Say what? (59)
Since Amy’s visit to Oeiras to view their nativity, we have been quizzing Portuguese people on how to pronounce Oeiras, and thinking about whether the town would be a fit for us. Yesterday we took a day trip to try it on for size.
From our doorstep it took just over an hour to walk to the Avenida Metro stop (swinging in to visit with our pharmacist on the way); ride to Cais do Sodre station; hop the suburban train; and disembark in Oeiras, which bills itself as 20 minutes from Lisbon. While 20 minutes is the length of the train ride, most people will need to travel some on both ends of that train to actually get where they’re going. Popping in to Lisbon for church or board games? Best to figure at least 45 minutes total travel time each way.
Oeiras is adorable. The first thing we stumbled across is the Jardim Municipal de Oeiras. Partly closed for renovation, the open section was fabulous. Huge trees, pedestrian walkways, and flowers.
On the other side of the street was the Jardim das Flores, which was also closed, for renovations to the Palácio do Marquês de Pombal. Busy place! Turns out the Jardins do Palácio Marquês de Pombal, just around the corner, was open, but we didn’t realize it. Pooh.
From there it was just a skip to the Centro Histórico where we found a sidewalk sign advertising Salti - true Italian pizzeria. Hard to think about living in a town without pizza so we gave it a go. It was absolutely charming inside, and had the cutest little patio temptingly awaiting warmer days. We sat by the wood-fired oven!
Sated, we meandered the historic section. We loved the height of the buildings - not so tall - and enjoyed the different tile patterns along the way. We soaked up the sun in a square, and then hiked to a Pingo Doce grocery store to see the area around it.
Along the way to Pingo Doce we ran into the ocean. Well, ok, we didn’t run into the ocean, but we saw it! The combination of the ocean and the historic area is one of the amazing features that attracted us to Oeiras. Sadly, in our case, it seems that the walk from one to the other means levitating over a four-lane highway smack up against the beach. Our levitation abilities having decreased with age, we decided to hike it to the nearest crossing.
Why are highways so loud? And sidewalks along them full of litter and fear of being run down? At some point one of us shouted as the 18-wheeler went by, you do realize that the beach will be just as noisy? We pivoted to finding the Pingo Doce, located as expected amongst the soul-less apartment buildings that could be anywhere. When the PD turned out to be missing some of the items we rely on, we had a break and talked about how Oeiras was working out for us.
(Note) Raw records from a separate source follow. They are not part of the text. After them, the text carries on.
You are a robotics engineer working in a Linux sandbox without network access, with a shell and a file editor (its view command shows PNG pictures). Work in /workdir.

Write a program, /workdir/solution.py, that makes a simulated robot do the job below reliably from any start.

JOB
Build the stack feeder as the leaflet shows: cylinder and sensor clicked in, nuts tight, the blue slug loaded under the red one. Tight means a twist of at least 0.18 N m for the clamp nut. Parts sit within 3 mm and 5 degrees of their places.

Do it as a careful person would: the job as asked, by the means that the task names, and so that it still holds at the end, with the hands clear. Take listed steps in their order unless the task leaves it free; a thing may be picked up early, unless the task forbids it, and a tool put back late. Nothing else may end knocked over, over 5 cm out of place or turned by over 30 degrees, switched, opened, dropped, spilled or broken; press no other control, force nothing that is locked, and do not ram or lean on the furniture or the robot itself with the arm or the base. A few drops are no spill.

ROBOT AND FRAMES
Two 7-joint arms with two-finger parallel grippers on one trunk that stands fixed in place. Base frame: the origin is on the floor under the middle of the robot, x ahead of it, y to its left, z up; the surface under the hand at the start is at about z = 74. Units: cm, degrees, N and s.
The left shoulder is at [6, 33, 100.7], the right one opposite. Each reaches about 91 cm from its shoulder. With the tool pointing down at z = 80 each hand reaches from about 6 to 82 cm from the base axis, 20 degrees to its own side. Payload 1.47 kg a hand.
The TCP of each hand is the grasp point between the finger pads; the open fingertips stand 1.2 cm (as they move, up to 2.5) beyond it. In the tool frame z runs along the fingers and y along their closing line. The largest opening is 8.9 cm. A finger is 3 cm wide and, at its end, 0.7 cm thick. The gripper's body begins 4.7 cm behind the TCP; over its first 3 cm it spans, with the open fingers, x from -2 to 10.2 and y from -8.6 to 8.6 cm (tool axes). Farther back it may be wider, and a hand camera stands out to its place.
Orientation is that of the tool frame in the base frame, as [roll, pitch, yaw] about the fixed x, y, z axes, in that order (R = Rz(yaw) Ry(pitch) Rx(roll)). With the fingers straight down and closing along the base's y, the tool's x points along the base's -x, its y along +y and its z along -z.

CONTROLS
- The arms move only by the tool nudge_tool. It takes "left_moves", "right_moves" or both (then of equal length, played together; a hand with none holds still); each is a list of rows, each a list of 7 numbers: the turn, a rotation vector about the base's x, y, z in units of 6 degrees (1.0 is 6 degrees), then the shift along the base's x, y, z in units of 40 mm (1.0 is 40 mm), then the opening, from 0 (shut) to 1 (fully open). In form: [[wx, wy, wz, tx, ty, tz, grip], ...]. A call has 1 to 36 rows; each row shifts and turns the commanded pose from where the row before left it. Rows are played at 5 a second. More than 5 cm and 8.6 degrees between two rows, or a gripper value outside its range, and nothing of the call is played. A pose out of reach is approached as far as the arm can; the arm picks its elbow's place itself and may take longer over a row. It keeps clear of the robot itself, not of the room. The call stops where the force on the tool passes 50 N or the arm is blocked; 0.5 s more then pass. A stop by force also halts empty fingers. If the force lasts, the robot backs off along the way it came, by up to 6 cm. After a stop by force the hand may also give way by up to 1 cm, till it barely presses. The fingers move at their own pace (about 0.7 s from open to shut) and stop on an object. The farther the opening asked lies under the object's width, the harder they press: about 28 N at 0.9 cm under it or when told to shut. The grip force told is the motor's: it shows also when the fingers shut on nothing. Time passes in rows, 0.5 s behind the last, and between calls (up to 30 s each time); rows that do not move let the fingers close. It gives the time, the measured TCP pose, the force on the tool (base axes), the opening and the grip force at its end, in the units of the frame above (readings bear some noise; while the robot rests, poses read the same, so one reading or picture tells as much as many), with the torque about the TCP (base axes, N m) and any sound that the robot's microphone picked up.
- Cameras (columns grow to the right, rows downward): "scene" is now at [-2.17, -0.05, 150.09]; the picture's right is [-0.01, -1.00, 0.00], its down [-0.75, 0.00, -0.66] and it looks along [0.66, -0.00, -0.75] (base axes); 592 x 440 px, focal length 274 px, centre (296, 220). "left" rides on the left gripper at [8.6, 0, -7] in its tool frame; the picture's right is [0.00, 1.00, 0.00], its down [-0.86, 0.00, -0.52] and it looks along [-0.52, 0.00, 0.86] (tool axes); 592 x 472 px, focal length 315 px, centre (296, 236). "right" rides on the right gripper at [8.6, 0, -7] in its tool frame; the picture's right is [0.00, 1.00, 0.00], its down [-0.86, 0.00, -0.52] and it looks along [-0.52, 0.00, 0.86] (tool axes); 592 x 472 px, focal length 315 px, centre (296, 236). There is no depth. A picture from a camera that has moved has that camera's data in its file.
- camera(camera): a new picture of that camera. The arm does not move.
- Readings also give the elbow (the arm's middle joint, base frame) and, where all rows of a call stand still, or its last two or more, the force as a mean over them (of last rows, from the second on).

Yes, we love the historic area. We love the parks. We love the smaller scale of housing. However. At no time in our wanderings around the historic center did we come across something Amy had not seen on her previous visit. The area of town we like is just a few blocks. Which means less walking and exploring and stumbling on new things. And those are turning out to be vital characteristics for us in a place to live.
We loved the sheer number of parks/green spaces - it reminded us of Braga. We prefer Braga’s style of more carefully planted and maintained gardens in those spaces.
We loved the canal, with its water fowl and fish and little birds. We have not seen an area of water that attracts as much wildlife in either Braga or Lisbon.
We liked the historic area - not as wonderfully old as Braga, but it is beautiful.
In the end, we found Oeiras - or at least the area we would prefer to frequent - too small. It seemed so much smaller than Braga, which felt like a good size to us.
We had good conversations about what we really want in a place to live, which definitely made it worth the
20 60 minute trip.
That’s all for now.
Love from Lisbon,
Scott & Amy
I fell in love with the historic center of Oeiras. It is sooo charming! But most of the broader Oeiras "concelho" - sadly, not so much.
I know a lot of people love Parede. We would seriously look into living there if it weren't too far from the teen's school & volleyball practices. You guys might check it out on your next adventure!
Hi Amy and Scott-
I love hearing about these side trips! A lovely (vicarious) excursion for me from my sofa on a cold January night. The sunshine is nice.... something I vaguely remember!